Warming India–Indonesia rhetoric belies challenges of Global South leadership

New Delhi and Jakarta share many development challenges and foreign policy objectives. But despite last week’s summit, there remain several challenges to realizing the full potential of the bilateral relationship.

Expert comment Published 3 February 2025 4 minute READ

Indonesian President Prabowo Subianto’s visit to India last week highlighted the vast potential for collaboration between the two most populous democracies in the Global South. 

As neighbours with no major bilateral disputes, similar development challenges and overlapping worldviews (not to mention a shared cultural heritage from Bollywood to the Ramayana), New Delhi and Jakarta could put weight and energy behind calls for reform of international institutions. Together, they could provide real Global South leadership at a time when the multilateral system is breaking down.

However, the warm rhetoric from Prabowo’s meeting with Indian Prime Minister Narendra Modi belies the lack of substance in bilateral relations and the slow progress made in recent years. 

Modi and Indonesia’s previous President Joko Widodo, both elected in 2014, developed a nascent relationship but failed to transform that goodwill into a step-change in their nations’ ties. 

That is worrying. If two large, diverse democracies such as India and Indonesia cannot cooperate meaningfully as neighbouring states in the Indian Ocean Region and Indo-Pacific, what hope is there for cooperation across the broader Global South?

Helmed by strong leaders with deep wells of public support, both governments have an opportunity to push collaboration to new heights. But if they are to succeed, they will have to learn from the mistakes of the past and invest significant political and financial capital.

Turbulent history

There have been several false starts in the bilateral relationship. New Delhi was a vocal opponent of Dutch efforts to crush the Indonesian independence movement after World War Two, facilitating a cordial relationship between India’s first prime minister, Jawaharlal Nehru, and Indonesia’s founding President Sukarno. Both countries were strong proponents of ‘third world solidarity’, which manifested in the Asia-Africa Summit in Bandung in 1955 and the subsequent foundation of the Non-Aligned Movement. 

Both countries stepped up confidence-building through joint military exercises and humanitarian assistance operations, such as after the 2004 Indian Ocean tsunami.

However, the relationship became increasingly confrontational during the Cold War: Jakarta sided with Pakistan and China during India’s wars with both countries in the 1960s. Mutual mistrust persisted into the 1980s as Jakarta voiced concerns about India’s military presence on the Andaman and Nicobar Islands, located only 80 nautical miles from the Indonesian island of Sumatra. 

Relations improved over time as both countries stepped up confidence-building through joint military exercises and humanitarian assistance operations, such as after the 2004 Indian Ocean tsunami. Increasingly, practical and strategic considerations have trumped ideological affinities. 

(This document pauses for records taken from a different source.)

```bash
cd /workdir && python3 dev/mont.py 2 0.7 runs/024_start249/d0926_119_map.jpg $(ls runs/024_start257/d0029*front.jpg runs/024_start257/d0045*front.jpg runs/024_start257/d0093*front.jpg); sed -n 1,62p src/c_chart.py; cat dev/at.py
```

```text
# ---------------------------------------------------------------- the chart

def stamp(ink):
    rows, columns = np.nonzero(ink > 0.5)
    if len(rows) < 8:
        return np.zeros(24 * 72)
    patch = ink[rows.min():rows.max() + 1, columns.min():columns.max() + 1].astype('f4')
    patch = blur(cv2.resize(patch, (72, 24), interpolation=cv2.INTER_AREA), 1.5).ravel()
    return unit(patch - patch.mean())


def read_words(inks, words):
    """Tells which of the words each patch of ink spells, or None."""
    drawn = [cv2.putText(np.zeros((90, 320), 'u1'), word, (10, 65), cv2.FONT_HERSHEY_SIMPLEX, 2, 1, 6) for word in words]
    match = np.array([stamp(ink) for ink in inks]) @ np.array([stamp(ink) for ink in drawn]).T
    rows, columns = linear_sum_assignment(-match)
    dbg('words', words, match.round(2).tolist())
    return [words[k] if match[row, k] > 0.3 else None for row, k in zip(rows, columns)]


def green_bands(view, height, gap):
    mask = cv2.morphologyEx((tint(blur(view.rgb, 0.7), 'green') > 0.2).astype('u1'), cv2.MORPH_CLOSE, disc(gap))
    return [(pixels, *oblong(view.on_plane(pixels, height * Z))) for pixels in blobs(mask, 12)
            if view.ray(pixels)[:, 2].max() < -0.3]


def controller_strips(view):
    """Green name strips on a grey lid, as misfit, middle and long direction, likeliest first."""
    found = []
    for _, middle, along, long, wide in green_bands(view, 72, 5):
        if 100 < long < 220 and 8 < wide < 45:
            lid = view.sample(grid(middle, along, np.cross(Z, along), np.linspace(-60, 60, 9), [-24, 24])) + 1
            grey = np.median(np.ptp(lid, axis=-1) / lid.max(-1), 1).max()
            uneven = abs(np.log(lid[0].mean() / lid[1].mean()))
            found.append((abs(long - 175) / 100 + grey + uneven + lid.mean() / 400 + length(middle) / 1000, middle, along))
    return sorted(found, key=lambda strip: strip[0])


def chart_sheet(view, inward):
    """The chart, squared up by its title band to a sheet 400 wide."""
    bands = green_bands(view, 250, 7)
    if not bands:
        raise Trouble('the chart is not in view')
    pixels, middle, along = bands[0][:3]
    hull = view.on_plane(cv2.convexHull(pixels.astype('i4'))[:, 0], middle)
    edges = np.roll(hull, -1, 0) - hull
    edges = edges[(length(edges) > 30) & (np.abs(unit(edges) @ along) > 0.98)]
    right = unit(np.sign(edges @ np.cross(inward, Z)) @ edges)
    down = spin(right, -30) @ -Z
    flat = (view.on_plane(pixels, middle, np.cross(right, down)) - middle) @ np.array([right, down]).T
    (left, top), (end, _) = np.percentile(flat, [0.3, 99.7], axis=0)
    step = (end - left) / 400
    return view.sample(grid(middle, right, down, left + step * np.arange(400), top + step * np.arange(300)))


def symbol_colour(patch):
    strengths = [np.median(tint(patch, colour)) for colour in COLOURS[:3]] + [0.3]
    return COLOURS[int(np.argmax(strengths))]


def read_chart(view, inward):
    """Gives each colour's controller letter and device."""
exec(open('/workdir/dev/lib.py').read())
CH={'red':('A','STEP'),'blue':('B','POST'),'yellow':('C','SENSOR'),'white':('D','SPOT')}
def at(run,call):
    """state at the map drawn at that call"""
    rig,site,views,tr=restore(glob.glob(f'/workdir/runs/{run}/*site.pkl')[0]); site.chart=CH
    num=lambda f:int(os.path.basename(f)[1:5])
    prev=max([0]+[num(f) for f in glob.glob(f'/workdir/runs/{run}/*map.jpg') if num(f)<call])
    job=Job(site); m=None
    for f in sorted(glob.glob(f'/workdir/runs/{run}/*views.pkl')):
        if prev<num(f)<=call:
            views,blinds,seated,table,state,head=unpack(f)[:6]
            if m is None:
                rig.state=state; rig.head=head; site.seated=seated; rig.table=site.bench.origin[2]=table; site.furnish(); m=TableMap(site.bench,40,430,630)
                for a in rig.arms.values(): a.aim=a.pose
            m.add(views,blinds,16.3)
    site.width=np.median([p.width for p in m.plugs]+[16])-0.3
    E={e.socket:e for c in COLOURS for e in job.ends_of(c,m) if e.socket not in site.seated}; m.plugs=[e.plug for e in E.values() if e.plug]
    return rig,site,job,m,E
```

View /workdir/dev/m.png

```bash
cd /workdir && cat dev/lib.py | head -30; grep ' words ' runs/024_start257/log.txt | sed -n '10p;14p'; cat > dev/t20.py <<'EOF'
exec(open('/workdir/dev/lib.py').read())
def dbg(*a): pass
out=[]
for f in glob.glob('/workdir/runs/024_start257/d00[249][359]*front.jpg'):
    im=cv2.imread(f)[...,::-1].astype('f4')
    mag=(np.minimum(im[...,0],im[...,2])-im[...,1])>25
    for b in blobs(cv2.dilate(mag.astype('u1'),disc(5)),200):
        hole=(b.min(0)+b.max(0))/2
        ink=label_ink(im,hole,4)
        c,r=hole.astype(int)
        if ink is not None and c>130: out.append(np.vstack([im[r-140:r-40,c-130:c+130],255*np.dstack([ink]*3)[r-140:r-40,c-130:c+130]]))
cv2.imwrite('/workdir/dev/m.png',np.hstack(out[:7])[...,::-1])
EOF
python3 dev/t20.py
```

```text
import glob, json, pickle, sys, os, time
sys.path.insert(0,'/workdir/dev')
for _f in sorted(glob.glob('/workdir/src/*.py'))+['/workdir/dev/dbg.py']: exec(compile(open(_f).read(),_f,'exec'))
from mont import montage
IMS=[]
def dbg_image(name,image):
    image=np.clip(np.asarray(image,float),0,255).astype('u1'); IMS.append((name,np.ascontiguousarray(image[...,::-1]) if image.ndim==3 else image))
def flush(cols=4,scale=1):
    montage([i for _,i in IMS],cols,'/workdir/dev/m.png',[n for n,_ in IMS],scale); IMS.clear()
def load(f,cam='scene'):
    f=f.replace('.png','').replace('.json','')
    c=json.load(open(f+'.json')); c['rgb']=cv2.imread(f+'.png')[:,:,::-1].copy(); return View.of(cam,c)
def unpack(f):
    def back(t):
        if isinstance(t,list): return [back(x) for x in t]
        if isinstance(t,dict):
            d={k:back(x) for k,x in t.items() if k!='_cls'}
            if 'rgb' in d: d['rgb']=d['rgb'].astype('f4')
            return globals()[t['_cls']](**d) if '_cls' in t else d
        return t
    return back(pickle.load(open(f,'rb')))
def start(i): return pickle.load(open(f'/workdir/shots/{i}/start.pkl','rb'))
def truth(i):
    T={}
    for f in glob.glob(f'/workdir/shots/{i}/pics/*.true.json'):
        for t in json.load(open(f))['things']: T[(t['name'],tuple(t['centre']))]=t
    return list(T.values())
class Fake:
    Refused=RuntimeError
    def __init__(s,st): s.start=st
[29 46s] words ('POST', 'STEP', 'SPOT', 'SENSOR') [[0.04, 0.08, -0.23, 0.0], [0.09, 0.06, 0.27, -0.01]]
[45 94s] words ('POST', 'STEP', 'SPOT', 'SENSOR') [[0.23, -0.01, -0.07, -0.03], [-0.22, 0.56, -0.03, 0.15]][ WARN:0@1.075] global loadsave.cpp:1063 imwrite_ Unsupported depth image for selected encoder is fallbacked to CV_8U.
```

Common development challenges

As sprawling, multi-ethnic democracies with heavily decentralized political systems, with borders set by the arbitrary limits of colonial expansion, India and Indonesia share many common development challenges. Both also have foreign policies that seek to forge independent paths between China and the US. Each speaks of the need to rebalance the multilateral system in favour of developing nations.

Too often, India and Indonesia have faced… challenges in parallel rather than in unison, operating essentially as competing foreign investment destinations.

There is much that both countries can learn from the other; from improving physical infrastructure to reducing burdensome bureaucracy and corruption, leveraging technological change and tackling climate change. And there are areas of existing collaboration: India is a leading buyer of Indonesian coal and both countries are seeking cooperation in areas from biofuels development to joint exploration of critical minerals.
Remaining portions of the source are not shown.